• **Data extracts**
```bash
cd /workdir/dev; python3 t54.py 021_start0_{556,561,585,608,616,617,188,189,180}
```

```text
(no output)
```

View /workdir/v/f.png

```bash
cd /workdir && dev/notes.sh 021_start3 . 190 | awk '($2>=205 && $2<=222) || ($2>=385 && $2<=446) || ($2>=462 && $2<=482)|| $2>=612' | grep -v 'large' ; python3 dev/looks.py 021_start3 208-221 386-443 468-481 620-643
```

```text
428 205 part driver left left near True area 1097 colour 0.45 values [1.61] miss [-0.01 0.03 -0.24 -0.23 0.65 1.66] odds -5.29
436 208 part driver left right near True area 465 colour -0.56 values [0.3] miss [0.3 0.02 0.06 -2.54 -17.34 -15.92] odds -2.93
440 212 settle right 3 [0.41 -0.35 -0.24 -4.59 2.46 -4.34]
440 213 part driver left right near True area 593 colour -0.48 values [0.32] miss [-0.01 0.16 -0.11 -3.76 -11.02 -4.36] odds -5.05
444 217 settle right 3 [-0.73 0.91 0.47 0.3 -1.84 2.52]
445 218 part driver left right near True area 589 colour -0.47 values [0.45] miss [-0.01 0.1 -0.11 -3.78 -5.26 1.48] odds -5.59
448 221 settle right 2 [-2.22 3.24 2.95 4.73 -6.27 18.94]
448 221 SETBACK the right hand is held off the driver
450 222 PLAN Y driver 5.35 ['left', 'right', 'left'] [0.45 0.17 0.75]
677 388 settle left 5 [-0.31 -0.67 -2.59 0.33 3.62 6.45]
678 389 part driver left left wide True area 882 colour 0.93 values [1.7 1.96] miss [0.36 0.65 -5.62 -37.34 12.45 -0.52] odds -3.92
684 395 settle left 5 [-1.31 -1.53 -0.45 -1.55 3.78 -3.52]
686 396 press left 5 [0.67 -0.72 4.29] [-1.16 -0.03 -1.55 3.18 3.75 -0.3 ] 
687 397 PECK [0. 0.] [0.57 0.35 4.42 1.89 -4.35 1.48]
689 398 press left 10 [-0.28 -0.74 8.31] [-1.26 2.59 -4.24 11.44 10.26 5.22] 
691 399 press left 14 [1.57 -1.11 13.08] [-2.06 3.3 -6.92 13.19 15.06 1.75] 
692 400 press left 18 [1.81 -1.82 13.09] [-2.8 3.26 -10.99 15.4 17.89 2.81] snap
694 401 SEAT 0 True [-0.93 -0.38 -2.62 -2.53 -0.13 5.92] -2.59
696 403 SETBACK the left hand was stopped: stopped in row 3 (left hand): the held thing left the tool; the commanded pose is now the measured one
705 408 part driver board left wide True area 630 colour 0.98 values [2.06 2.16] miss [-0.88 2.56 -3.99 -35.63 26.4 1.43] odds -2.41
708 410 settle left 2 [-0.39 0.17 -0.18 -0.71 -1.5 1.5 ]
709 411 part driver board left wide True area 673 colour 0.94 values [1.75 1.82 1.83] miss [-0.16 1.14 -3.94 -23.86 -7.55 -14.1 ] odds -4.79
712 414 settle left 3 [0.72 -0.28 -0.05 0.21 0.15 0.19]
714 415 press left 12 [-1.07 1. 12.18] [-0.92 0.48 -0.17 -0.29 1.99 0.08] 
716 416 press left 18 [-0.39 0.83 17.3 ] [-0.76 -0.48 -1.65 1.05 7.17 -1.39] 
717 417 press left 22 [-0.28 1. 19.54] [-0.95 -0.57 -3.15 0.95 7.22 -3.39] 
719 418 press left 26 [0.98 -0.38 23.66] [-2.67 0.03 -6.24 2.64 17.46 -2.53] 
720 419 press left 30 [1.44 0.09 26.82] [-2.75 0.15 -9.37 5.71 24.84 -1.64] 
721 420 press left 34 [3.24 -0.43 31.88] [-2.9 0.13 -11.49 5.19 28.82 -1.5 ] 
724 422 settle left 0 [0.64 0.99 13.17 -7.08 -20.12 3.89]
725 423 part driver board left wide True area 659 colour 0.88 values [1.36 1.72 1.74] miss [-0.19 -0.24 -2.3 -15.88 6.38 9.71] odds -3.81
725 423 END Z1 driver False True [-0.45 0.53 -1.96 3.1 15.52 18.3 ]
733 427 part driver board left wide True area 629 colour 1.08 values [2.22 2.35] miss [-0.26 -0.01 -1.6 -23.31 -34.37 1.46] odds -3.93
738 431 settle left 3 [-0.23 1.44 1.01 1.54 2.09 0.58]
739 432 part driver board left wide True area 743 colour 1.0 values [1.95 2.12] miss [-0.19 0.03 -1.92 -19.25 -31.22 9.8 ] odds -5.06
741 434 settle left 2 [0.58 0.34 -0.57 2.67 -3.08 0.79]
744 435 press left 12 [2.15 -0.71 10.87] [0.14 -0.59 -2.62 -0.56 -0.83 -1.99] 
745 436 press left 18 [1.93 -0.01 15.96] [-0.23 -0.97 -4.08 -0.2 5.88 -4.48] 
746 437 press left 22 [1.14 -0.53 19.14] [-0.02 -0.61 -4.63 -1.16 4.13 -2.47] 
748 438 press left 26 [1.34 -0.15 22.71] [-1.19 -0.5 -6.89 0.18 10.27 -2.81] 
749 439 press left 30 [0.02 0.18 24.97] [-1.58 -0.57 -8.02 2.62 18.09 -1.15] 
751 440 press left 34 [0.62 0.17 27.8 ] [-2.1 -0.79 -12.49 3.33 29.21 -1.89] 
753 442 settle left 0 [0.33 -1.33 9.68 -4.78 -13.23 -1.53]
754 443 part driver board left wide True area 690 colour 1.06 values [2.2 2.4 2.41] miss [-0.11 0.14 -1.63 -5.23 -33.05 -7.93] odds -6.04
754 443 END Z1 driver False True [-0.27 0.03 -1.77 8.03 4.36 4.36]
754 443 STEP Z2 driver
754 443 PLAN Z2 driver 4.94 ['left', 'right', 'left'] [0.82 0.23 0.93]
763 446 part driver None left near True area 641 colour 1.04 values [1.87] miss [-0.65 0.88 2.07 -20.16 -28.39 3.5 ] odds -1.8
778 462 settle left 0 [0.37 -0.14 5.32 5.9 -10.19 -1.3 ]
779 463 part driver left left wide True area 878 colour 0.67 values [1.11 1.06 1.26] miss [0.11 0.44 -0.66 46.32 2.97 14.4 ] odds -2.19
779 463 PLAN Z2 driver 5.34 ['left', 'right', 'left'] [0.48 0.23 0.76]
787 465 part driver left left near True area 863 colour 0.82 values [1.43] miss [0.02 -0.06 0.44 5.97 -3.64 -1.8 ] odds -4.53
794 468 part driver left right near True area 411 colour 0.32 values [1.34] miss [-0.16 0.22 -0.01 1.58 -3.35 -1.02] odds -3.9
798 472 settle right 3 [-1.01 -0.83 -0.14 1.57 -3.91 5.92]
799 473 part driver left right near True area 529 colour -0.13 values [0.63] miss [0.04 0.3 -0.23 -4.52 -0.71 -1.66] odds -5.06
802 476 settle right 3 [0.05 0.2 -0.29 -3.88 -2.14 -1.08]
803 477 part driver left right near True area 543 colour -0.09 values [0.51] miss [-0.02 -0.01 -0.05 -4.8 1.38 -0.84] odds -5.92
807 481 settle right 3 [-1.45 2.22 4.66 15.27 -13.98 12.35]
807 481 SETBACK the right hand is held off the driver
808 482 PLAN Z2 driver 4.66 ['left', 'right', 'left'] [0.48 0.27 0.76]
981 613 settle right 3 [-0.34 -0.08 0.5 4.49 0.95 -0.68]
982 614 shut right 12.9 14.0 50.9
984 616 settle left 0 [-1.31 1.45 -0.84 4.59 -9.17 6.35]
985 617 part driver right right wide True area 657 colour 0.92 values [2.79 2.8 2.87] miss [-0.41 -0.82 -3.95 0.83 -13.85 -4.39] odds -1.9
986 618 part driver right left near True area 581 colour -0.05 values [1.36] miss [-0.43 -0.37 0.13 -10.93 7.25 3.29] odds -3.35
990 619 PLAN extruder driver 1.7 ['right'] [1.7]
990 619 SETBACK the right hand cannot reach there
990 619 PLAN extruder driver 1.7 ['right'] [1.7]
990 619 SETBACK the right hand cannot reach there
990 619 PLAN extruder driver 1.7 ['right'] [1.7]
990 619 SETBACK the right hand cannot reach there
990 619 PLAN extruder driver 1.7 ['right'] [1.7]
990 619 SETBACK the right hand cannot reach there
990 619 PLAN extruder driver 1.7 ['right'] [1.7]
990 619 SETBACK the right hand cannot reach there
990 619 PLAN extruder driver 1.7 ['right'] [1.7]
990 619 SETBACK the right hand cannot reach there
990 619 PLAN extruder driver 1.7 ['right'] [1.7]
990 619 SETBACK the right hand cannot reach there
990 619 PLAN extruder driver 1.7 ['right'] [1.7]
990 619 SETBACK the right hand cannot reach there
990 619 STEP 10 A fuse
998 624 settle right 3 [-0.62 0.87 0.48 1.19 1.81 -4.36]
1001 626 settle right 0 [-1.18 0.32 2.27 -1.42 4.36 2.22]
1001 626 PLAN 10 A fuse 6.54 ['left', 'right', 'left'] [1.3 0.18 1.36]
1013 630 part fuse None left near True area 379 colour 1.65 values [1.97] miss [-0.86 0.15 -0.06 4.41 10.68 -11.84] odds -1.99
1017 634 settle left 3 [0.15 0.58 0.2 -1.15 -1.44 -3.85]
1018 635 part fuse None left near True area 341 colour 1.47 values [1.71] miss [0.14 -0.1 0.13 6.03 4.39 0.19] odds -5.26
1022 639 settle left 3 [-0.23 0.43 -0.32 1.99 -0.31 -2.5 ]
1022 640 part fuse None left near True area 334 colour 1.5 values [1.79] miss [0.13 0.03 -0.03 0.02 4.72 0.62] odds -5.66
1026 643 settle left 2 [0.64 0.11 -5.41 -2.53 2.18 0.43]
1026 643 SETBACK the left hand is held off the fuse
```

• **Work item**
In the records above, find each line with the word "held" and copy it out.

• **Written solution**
448 221 SETBACK the right hand is held off the driver
696 403 SETBACK the left hand was stopped: stopped in row 3 (left hand): the held thing left the tool; the commanded pose is now the measured one
807 481 SETBACK the right hand is held off the driver
1026 643 SETBACK the left hand is held off the fuse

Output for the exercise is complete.